Durante la pandemia hubo algunas semanas en las que, de un modo u otro, pensé que iba a ser el fin de todo; que llegaría el colapso y vete a saber qué más cosas después. Y tengo que reconocer que pasé buena parte del confinamiento cabreado; habría preferido un apocalipsis subido a la parte de atrás de una pick up, disparando con una ametralladora a una horda de zombis, antes que toda aquella movida; no nos volvimos cazadores-recolectores, sino que tuvimos que ver por televisión a un montón de idiotas en Núñez de Balboa manifestándose con bolsos de Prada y chalequitos de Spagnolo. A lo largo de mediados del siglo XX siempre existió el riesgo –y sobre todo, la narrativa del riesgo– de una guerra nuclear que redujese todo a cenizas, una luz blanca y pálida seguida de una onda de polvo y destrucción; y entendí que necesitamos la épica para darle sentido al fin de las cosas.
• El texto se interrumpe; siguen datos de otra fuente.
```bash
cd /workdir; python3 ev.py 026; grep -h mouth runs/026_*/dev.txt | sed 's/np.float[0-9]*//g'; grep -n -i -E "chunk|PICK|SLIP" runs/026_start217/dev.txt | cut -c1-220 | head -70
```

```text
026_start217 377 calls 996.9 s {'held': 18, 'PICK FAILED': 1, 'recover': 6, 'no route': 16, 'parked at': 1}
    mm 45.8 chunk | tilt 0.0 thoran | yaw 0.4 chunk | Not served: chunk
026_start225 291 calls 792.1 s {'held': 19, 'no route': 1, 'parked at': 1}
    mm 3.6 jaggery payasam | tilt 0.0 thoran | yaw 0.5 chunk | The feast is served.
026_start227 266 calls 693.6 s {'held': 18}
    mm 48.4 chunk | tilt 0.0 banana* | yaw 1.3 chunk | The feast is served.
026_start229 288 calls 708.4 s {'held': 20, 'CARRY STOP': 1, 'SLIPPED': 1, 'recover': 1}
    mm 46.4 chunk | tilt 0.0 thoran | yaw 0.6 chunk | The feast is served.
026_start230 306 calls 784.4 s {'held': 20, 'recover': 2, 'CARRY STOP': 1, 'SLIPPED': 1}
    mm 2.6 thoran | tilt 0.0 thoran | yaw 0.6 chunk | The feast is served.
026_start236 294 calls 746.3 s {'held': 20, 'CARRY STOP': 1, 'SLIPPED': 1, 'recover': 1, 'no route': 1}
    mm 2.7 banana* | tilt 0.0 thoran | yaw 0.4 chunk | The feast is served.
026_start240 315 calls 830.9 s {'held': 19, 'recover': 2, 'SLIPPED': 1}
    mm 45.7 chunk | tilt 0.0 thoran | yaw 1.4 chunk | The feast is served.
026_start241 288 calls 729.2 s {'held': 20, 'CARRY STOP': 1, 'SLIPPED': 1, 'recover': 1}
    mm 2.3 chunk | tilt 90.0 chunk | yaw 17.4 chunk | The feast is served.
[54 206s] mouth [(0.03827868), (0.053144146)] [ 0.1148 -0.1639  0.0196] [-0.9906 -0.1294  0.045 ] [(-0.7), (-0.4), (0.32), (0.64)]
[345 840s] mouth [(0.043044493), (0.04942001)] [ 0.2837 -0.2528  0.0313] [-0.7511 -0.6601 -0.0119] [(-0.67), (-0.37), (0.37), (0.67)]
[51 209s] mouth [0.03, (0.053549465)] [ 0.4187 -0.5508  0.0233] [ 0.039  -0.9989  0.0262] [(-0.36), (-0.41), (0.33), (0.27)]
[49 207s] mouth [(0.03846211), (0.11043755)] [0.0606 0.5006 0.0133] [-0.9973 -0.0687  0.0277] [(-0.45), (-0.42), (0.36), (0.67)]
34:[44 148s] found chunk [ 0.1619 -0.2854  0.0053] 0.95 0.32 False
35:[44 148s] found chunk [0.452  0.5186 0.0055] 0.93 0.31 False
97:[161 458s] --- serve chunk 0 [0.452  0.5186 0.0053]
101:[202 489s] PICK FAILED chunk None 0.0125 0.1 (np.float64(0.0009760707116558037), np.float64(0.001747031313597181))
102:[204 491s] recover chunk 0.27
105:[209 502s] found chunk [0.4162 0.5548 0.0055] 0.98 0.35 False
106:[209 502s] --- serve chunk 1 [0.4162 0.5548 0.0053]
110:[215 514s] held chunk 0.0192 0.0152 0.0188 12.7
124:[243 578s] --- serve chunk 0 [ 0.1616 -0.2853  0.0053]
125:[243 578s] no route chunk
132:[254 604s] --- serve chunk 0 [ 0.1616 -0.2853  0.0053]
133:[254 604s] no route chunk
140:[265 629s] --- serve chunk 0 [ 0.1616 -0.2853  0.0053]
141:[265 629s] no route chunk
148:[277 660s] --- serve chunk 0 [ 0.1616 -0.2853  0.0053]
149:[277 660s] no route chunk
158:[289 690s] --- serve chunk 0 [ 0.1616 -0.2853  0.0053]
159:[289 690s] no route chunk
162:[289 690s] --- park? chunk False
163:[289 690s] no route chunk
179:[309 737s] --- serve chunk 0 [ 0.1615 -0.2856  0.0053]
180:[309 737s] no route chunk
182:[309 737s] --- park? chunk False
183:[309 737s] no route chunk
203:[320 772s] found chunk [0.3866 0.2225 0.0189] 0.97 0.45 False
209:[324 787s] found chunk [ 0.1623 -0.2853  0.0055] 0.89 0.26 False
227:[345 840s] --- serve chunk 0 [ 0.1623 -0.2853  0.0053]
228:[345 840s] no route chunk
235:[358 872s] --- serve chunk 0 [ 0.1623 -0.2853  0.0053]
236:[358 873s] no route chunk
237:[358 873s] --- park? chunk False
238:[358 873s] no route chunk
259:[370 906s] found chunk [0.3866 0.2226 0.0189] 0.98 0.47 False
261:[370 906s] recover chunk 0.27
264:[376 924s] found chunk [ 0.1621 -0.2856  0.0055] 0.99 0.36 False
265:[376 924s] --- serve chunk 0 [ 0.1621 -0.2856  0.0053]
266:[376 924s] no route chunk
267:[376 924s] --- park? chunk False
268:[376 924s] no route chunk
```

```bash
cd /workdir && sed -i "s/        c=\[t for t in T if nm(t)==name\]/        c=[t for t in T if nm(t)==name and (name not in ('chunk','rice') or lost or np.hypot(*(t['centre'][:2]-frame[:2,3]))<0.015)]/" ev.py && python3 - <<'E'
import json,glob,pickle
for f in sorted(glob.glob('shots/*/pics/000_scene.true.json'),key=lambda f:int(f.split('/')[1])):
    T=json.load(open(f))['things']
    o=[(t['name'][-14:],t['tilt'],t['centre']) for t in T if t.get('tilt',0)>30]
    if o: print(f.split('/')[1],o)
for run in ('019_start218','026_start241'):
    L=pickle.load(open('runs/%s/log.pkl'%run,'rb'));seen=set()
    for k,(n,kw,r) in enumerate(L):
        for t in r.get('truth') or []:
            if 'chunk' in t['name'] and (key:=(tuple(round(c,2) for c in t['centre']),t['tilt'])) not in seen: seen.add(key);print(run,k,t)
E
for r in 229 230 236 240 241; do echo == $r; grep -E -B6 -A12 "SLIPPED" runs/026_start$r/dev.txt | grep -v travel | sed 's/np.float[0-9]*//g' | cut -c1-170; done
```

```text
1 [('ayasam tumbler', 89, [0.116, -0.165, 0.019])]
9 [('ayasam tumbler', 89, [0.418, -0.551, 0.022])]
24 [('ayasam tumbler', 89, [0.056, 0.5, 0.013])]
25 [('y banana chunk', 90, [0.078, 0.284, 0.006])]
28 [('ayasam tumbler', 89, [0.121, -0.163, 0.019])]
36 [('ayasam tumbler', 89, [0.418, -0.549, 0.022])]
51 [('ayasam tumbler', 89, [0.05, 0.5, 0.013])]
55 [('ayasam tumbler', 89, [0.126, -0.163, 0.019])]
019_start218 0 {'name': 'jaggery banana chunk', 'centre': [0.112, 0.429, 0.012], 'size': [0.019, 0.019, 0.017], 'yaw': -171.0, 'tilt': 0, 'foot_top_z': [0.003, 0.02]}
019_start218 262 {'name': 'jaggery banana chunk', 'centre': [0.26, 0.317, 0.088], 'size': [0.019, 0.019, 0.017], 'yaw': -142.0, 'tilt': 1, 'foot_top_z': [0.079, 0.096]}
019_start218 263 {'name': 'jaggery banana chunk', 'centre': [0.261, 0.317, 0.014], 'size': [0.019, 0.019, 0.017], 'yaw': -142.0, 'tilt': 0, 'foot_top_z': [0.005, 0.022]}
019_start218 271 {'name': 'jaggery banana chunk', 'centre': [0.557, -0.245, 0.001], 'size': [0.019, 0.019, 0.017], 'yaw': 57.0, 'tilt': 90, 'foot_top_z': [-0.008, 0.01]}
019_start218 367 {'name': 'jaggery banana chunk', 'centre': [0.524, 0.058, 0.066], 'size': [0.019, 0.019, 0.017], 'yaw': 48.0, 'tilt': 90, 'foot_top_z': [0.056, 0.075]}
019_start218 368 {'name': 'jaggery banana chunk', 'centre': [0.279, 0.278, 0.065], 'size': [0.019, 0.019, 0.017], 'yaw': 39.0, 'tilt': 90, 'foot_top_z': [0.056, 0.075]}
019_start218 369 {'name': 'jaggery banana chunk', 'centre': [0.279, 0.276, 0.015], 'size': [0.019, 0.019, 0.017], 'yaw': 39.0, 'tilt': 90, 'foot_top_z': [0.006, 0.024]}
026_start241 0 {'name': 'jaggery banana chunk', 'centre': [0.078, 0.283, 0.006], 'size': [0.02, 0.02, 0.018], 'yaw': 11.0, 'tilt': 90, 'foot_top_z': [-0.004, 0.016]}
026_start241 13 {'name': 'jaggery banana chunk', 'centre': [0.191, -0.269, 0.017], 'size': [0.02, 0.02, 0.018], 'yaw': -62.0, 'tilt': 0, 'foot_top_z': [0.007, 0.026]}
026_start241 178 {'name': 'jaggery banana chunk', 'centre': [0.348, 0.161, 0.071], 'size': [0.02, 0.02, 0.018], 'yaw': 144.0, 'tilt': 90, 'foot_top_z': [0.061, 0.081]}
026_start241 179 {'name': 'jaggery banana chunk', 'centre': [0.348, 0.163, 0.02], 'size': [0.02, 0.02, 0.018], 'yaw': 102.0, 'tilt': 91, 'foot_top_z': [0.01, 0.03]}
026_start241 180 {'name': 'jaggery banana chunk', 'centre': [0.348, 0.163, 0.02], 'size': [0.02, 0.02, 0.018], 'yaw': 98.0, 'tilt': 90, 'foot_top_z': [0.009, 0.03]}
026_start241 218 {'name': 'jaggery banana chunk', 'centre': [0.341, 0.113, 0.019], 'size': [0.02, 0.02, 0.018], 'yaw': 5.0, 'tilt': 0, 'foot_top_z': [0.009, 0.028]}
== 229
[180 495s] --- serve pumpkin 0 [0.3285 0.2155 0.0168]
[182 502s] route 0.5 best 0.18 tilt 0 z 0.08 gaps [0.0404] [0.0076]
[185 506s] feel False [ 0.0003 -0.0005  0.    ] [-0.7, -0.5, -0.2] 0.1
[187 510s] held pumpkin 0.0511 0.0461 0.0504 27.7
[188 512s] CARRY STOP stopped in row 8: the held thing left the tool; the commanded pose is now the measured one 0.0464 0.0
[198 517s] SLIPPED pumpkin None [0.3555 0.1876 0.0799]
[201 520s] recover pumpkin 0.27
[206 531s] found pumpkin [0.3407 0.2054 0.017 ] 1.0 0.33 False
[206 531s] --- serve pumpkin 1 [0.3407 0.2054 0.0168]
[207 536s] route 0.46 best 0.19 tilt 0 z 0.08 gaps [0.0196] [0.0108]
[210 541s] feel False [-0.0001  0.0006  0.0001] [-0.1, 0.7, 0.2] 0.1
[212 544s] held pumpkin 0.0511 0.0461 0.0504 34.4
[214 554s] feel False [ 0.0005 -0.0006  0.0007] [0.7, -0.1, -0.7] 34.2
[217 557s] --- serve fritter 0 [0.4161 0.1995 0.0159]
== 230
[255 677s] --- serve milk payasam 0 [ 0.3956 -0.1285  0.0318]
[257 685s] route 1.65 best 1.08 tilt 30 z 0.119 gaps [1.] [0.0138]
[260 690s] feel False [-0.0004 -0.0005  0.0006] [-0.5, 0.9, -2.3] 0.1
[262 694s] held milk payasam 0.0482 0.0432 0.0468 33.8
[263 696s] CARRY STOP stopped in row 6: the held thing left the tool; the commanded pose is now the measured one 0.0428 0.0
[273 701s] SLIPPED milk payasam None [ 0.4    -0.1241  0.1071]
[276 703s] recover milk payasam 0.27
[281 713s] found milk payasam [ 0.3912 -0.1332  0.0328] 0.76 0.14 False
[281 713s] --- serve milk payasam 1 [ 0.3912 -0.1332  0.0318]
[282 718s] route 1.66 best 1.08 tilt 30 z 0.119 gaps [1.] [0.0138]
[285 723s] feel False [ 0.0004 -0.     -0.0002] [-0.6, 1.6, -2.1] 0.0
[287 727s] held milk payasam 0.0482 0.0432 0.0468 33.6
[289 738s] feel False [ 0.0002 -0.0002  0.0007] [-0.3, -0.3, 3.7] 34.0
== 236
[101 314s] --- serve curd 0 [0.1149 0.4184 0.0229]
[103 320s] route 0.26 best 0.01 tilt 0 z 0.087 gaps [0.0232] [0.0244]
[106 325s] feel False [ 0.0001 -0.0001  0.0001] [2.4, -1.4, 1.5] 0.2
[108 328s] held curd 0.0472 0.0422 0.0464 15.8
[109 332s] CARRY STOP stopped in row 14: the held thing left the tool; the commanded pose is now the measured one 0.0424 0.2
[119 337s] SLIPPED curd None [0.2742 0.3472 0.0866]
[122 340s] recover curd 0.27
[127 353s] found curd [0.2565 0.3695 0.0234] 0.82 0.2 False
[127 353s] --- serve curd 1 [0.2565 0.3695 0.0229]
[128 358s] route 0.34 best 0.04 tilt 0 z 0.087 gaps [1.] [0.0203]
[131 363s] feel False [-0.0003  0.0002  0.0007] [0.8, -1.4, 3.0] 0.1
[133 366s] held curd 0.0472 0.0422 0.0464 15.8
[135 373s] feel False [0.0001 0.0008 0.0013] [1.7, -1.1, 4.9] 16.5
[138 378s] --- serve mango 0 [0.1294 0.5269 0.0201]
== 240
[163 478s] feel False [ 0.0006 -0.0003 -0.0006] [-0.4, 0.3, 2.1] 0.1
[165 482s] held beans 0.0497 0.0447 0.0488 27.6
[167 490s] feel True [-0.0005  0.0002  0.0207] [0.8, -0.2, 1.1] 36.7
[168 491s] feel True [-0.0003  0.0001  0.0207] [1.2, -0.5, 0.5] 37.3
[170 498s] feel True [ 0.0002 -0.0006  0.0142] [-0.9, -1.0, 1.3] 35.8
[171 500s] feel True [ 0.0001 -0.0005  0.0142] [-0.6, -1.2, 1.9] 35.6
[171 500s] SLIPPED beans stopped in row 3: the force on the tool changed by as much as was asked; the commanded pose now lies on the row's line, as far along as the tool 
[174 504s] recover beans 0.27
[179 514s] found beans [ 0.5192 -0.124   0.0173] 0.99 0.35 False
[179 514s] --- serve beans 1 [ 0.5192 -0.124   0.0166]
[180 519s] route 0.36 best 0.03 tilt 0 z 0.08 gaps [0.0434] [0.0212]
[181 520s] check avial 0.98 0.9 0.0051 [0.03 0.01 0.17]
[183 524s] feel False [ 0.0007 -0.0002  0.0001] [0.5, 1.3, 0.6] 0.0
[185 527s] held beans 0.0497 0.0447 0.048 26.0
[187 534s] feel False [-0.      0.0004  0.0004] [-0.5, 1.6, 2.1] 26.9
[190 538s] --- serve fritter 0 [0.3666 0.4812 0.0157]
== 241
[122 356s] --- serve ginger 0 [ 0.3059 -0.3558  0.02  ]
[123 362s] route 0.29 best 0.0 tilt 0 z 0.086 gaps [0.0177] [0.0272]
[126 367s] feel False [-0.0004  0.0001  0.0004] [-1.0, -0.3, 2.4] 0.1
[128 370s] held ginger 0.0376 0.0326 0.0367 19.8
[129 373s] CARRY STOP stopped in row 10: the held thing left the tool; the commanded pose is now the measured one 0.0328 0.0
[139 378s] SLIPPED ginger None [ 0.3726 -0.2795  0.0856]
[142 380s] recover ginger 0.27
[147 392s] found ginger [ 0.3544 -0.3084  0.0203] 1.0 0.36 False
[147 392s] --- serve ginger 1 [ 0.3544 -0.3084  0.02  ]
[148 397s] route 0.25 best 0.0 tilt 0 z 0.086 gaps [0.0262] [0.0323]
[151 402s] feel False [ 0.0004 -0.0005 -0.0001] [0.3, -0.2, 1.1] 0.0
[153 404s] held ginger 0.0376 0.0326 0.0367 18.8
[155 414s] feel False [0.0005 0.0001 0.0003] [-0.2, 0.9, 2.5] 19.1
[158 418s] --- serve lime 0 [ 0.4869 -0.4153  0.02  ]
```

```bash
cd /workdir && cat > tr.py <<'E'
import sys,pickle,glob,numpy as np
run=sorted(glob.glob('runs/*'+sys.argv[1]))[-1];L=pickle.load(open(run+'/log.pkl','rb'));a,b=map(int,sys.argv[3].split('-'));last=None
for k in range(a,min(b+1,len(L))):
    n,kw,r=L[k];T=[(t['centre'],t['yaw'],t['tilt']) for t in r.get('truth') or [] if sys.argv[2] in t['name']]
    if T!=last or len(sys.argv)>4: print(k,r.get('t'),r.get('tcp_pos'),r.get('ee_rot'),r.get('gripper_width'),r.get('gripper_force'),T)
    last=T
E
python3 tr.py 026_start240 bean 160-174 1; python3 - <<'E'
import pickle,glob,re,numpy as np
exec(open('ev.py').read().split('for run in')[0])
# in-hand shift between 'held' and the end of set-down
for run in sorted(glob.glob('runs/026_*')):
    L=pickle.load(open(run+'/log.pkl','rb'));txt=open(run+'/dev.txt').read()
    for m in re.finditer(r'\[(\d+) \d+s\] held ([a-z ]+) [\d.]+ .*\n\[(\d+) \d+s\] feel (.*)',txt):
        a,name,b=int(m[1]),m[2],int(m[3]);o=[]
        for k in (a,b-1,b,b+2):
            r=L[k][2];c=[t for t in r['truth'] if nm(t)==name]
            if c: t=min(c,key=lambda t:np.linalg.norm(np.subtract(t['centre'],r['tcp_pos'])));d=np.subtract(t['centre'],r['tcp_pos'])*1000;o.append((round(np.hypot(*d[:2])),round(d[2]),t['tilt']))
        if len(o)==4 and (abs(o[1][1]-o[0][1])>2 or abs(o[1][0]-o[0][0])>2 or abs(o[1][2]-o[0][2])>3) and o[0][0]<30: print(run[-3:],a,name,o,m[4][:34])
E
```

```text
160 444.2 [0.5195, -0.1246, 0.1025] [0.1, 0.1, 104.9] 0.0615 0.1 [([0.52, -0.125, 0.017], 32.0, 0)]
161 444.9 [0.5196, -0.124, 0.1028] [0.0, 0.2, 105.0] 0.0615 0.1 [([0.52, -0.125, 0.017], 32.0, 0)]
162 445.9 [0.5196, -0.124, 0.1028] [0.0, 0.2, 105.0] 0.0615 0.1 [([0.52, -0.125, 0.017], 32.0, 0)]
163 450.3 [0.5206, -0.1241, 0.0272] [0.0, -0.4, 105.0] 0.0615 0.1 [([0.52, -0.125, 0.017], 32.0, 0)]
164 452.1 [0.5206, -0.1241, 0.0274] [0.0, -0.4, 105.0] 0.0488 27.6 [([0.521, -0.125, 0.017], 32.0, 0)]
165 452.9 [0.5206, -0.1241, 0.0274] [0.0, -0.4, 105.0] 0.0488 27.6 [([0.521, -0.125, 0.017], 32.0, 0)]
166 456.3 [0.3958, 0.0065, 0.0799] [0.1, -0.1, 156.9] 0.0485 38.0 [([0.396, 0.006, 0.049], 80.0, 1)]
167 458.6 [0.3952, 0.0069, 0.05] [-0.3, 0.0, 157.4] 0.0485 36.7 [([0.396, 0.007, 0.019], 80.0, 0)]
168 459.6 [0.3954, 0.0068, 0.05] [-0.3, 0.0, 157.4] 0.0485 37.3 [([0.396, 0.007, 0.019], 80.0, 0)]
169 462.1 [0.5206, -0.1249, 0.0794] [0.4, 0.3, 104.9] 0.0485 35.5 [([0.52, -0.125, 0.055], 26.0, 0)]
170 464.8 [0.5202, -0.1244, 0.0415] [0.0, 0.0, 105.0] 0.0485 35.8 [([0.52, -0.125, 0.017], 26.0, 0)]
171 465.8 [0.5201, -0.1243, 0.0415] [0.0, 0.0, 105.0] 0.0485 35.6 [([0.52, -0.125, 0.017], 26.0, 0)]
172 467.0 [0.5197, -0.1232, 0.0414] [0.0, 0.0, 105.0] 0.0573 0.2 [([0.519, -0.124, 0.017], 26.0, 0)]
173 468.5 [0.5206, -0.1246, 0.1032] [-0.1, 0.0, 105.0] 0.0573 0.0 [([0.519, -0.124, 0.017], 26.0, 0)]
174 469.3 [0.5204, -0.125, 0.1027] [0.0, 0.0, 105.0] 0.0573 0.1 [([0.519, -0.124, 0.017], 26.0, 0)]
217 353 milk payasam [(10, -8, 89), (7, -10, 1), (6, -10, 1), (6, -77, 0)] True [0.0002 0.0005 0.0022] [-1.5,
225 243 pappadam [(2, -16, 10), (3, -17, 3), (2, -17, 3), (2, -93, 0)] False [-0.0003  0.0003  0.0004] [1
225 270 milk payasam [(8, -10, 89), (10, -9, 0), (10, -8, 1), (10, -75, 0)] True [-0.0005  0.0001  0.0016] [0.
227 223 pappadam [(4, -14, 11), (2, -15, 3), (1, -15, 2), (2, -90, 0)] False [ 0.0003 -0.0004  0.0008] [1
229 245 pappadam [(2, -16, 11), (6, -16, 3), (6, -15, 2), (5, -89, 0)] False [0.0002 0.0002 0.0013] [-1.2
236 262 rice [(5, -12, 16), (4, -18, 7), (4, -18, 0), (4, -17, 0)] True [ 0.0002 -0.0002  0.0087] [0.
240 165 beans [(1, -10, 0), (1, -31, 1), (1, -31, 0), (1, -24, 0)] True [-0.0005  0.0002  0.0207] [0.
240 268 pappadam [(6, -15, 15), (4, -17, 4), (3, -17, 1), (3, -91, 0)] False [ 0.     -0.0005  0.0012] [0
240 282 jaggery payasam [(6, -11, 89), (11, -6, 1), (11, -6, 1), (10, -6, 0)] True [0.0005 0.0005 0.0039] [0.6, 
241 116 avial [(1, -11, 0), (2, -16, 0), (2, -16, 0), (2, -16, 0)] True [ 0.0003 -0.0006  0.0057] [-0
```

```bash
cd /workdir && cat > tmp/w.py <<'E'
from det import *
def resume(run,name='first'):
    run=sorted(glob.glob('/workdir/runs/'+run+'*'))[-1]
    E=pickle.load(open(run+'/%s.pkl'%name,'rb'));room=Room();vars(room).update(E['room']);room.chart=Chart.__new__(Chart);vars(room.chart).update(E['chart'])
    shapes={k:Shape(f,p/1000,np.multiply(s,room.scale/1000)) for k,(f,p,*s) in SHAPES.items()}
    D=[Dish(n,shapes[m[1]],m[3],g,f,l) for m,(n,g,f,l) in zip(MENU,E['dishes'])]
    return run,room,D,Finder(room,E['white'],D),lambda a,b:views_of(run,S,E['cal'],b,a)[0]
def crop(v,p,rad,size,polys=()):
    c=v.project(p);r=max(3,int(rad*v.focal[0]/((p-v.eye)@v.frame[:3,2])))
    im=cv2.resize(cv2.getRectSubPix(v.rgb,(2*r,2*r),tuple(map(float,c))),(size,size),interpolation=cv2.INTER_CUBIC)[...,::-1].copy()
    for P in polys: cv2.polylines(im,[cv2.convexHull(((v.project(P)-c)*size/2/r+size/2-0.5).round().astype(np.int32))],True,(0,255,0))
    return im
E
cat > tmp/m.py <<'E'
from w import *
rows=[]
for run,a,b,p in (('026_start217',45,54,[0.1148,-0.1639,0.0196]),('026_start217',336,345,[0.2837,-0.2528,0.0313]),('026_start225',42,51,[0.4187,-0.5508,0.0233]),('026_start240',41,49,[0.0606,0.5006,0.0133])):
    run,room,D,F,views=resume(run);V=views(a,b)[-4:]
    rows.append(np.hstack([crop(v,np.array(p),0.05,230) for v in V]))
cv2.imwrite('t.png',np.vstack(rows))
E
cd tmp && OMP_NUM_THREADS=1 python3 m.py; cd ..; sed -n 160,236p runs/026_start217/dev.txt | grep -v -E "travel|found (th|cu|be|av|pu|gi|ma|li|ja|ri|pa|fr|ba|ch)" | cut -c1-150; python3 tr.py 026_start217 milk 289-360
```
Nadie se imagina teniendo una muerte tonta como la de Francis Bacon, que se quedó encerrado por fuera de su casa durante una nevada y lo mató una pulmonía días después; necesitamos pensar que la nuestra será la que cierre el telón; nos da miedo morir porque la vida sigue.

Así que este mundo que nos queda nos ha extirpado toda posibilidad de extinguirnos con dignidad; ya no habrá zombis aguardando en cada esquina, ni un supervolcán que justifique tanta destrucción. Como mucho tendremos una infección respiratoria y manadas de nazis por las calles, pero el fin, como tal, ha dejado de existir. La otra tarde estuve leyendo el Apocalipsis de San Juan y luego fui a cenar a un sitio de esos de smash burgers; la historia se repite, primero como tragedia y después como farsa. El fin no es el fin, sino la decadencia sistemática, la podredumbre de las vigas que lo sostienen todo hasta que estas caen y se reemplazan por cualquier otra cosa. Lo peor de morirse de amor es que uno nunca llega a morir del todo, y con el fin del mundo ocurre lo mismo: que no se acaba, sino que te obliga a caminar entre sus ruinas, a respirar el humo y el azufre tras el incendio; el infierno era exactamente eso.